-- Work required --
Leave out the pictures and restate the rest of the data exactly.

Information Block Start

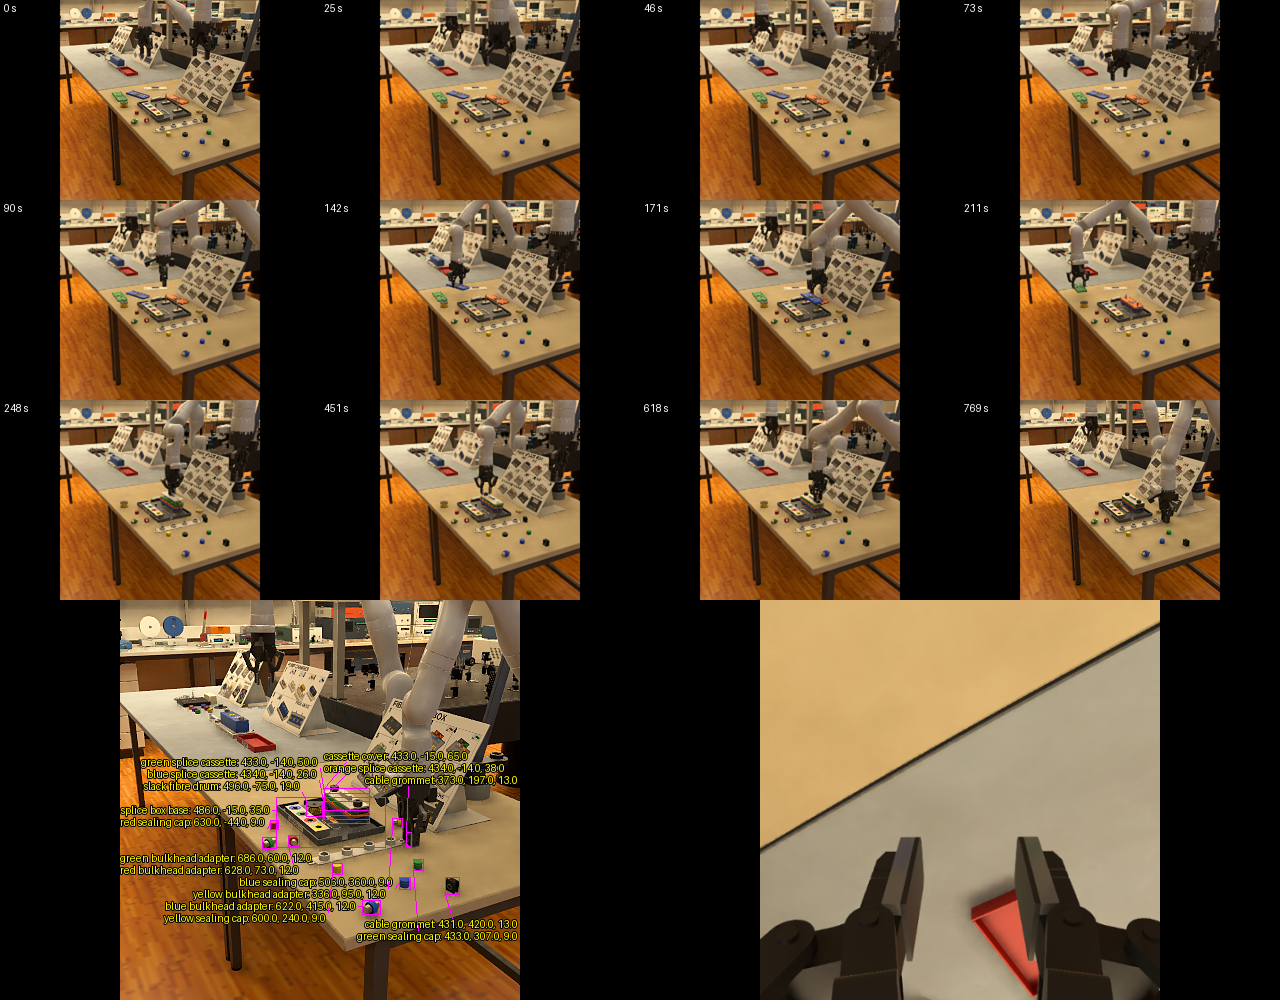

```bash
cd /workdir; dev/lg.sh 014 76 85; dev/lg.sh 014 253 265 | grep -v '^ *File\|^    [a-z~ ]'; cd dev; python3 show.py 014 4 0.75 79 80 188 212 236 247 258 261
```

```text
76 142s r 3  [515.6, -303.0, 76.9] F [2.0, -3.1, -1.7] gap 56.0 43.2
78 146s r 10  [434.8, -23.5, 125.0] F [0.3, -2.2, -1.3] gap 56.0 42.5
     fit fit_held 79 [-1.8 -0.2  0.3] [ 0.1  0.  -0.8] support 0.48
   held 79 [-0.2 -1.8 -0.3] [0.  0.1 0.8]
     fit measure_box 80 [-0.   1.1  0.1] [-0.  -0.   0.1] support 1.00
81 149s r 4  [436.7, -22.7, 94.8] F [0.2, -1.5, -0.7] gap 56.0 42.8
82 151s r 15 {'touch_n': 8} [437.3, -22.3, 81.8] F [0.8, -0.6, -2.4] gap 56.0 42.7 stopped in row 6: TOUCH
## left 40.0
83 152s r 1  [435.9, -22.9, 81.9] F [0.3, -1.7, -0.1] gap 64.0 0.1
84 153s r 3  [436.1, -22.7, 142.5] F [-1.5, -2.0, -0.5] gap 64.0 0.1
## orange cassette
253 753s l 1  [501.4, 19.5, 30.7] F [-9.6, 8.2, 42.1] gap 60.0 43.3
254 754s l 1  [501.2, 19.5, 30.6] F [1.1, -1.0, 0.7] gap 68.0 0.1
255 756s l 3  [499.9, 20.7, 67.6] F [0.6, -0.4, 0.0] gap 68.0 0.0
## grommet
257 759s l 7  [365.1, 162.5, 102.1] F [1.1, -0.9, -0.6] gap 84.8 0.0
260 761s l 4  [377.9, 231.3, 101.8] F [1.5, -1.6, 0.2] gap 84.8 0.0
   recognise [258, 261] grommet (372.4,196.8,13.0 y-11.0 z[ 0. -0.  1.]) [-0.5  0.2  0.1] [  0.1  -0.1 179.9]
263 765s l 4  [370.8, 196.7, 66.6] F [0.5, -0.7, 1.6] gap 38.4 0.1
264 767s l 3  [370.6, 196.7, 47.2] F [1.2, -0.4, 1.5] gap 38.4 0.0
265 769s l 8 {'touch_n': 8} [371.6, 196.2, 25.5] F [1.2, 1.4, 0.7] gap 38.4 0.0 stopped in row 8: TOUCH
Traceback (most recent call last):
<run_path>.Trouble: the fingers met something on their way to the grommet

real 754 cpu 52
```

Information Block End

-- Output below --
```bash
cd /workdir; dev/lg.sh 014 76 85; dev/lg.sh 014 253 265 | grep -v '^ *File\|^    [a-z~ ]'; cd dev; python3 show.py 014 4 0.75 79 80 188 212 236 247 258 261
```

```text
76 142s r 3  [515.6, -303.0, 76.9] F [2.0, -3.1, -1.7] gap 56.0 43.2
78 146s r 10  [434.8, -23.5, 125.0] F [0.3, -2.2, -1.3] gap 56.0 42.5
     fit fit_held 79 [-1.8 -0.2  0.3] [ 0.1  0.  -0.8] support 0.48
   held 79 [-0.2 -1.8 -0.3] [0.  0.1 0.8]
     fit measure_box 80 [-0.   1.1  0.1] [-0.  -0.   0.1] support 1.00
81 149s r 4  [436.7, -22.7, 94.8] F [0.2, -1.5, -0.7] gap 56.0 42.8
82 151s r 15 {'touch_n': 8} [437.3, -22.3, 81.8] F [0.8, -0.6, -2.4] gap 56.0 42.7 stopped in row 6: TOUCH
## left 40.0
83 152s r 1  [435.9, -22.9, 81.9] F [0.3, -1.7, -0.1] gap 64.0 0.1
84 153s r 3  [436.1, -22.7, 142.5] F [-1.5, -2.0, -0.5] gap 64.0 0.1
## orange cassette
253 753s l 1  [501.4, 19.5, 30.7] F [-9.6, 8.2, 42.1] gap 60.0 43.3
254 754s l 1  [501.2, 19.5, 30.6] F [1.1, -1.0, 0.7] gap 68.0 0.1
255 756s l 3  [499.9, 20.7, 67.6] F [0.6, -0.4, 0.0] gap 68.0 0.0
## grommet
257 759s l 7  [365.1, 162.5, 102.1] F [1.1, -0.9, -0.6] gap 84.8 0.0
260 761s l 4  [377.9, 231.3, 101.8] F [1.5, -1.6, 0.2] gap 84.8 0.0
   recognise [258, 261] grommet (372.4,196.8,13.0 y-11.0 z[ 0. -0.  1.]) [-0.5  0.2  0.1] [  0.1  -0.1 179.9]
263 765s l 4  [370.8, 196.7, 66.6] F [0.5, -0.7, 1.6] gap 38.4 0.1
264 767s l 3  [370.6, 196.7, 47.2] F [1.2, -0.4, 1.5] gap 38.4 0.0
265 769s l 8 {'touch_n': 8} [371.6, 196.2, 25.5] F [1.2, 1.4, 0.7] gap 38.4 0.0 stopped in row 8: TOUCH
Traceback (most recent call last):
<run_path>.Trouble: the fingers met something on their way to the grommet

real 754 cpu 52
```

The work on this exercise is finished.